The /64 assignment allows for the addressing of a number of hosts, each
connected to the same PAN link as the device. This would be appropriate
in deployments where the end device is not expected to provide
connectivity services to a larger site, but is intended to provide
connectivity for the device and a small number additional devices
directly connected to the same PAN as the primary device.
- Small Office, Home Office (SOHO) - expected to have a small number of
networks - a /56 assignment
This is similar to the /48 motivation, but includes the expectation
that the typical small office or home environment has a limited
requirement for multiple discrete subnets, and this expectation could
be generally achieved within a pool for 256 discrete subnet
identifiers.
- Other enterprise and organizational entities ? a /48 assignment as the
default
Although, as with existing allocation policies larger end site
allocations are possible within this framework , according to the total
end site requirement.
A change in policy (such as above) would have a significant impact on
address consumption projections and the expected longevity for IPv6. For
example, changing the default allocation from a /48 to /56 (for the overall
majority of end sites) would result in a reduction of cumulative address
consumption by some 6 or 7 bits, or around two orders of magnitude. Of
course, the exact amount of change depends on the relative number of home
users compared with the number of larger sites over time.

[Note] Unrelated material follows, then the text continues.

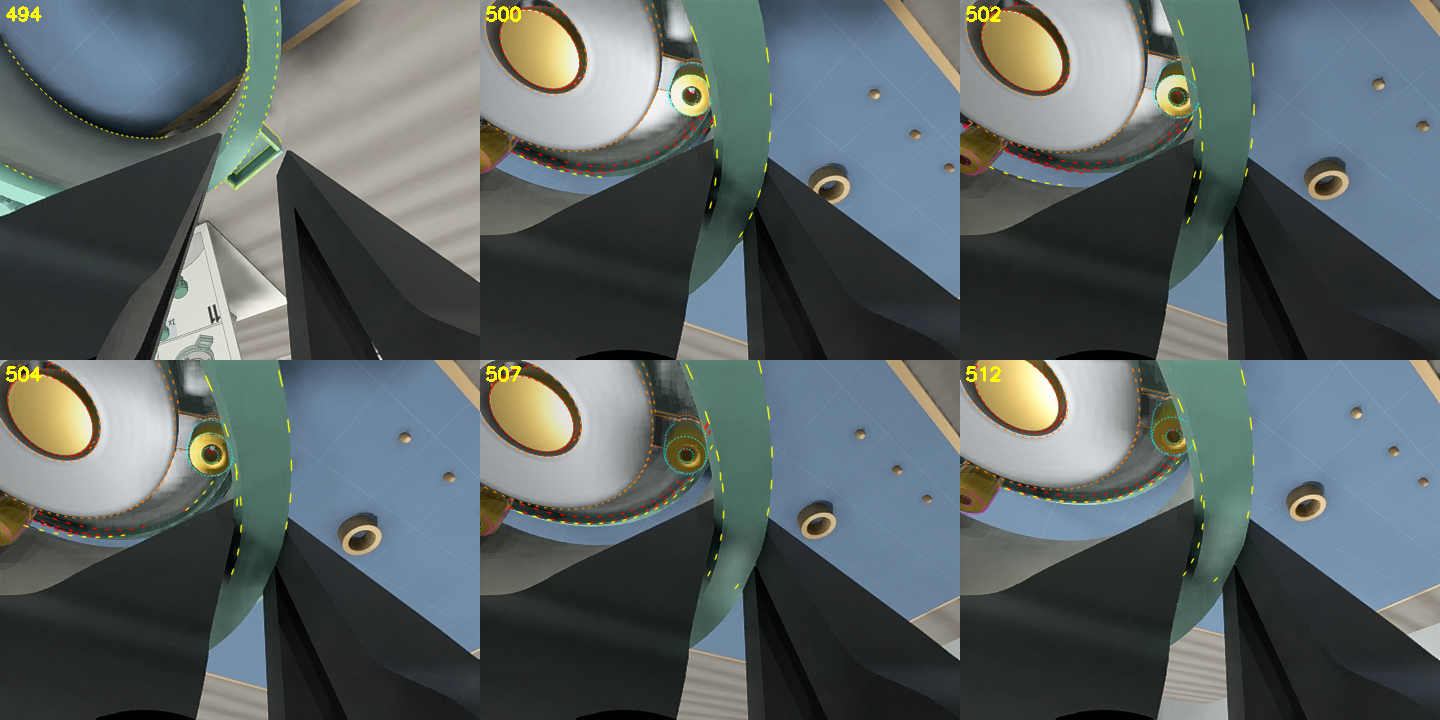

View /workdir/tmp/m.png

One can, of course, imagine a policy supporting the entire range of
assignments between /48 and /64, depending on the size or type of each end
site. However, this must be balanced against the advantages of having a
small number of simple policies, so that end users can easily identify
which assignment size is appropriate for them, and that there is wide
agreement among ISPs as to what reasonable assignment sizes are for a given
customer class. Having excess flexibility in selecting an appropriate
assignment size for a given customer type can lead to different ISPs
offering different assignment sizes to the same customer. This is
undesirable because it may lead to a need to renumber into a smaller subnet
space when switching ISPs, or may lead to ISPs attempting to differentiate
their service offerings by offering the most liberal address assignment
policies, defeating the purpose of having a wide range of policies.
The advantage of this approach is that it does not impact on existing IPv6
protocol implementations, nor does it create a legacy or transitional
impact. This sits comfortably within the realm of a change to the
allocation policy parameters that allow a more precise fit of the size of
the allocated address block to the nature of the intended use of the
addresses without imposing a significant additional administrative overhead
on service providers, vendors or end consumers.
3. The HD Ratio
Coming from an IPv4 deployment environment the HD-Ratio value of 0.8
represents a relatively radical change to the way in which we view end
sites address allocations. For example, under the IPv4 address allocation
policies a consumer market service provider with some 5 million customers
would be expected to achieve an overall 80% address utilization. This would
correspond to an address plan that would service this customer base from a
pool of some 6.5 million /32 IPv4 addresses, or a total address allocation
of a /9. A further allocation would be made only when the total addressed
population exceeds 6.5 million. These days with DHCP and NATS most service
providers have become accustomed to achieving even higher address
utilization densities in IPv4, and it is not unusual to see such a service
provider with some 5 million customers using a total address pool of a /11,
or some 2 million /32 addresses.
The equivalent allocation in IPv6 would be a /20, or some 268 million /48
end site prefixes to service the same 5 million customers. And once the
customer population exceeded some 5.5 million customers the allocation
policies would allow for a further application of a /20, making a total of
some 536 million end site addresses to draw from. This 1% utilization level
of end sites addresses is well distanced from the current IPv4 allocation
parameters, and the question arises as to whether this allocation policy
has managed to pass across the points of sound engineering and venture into
the spaces that could be associated with extravagant use.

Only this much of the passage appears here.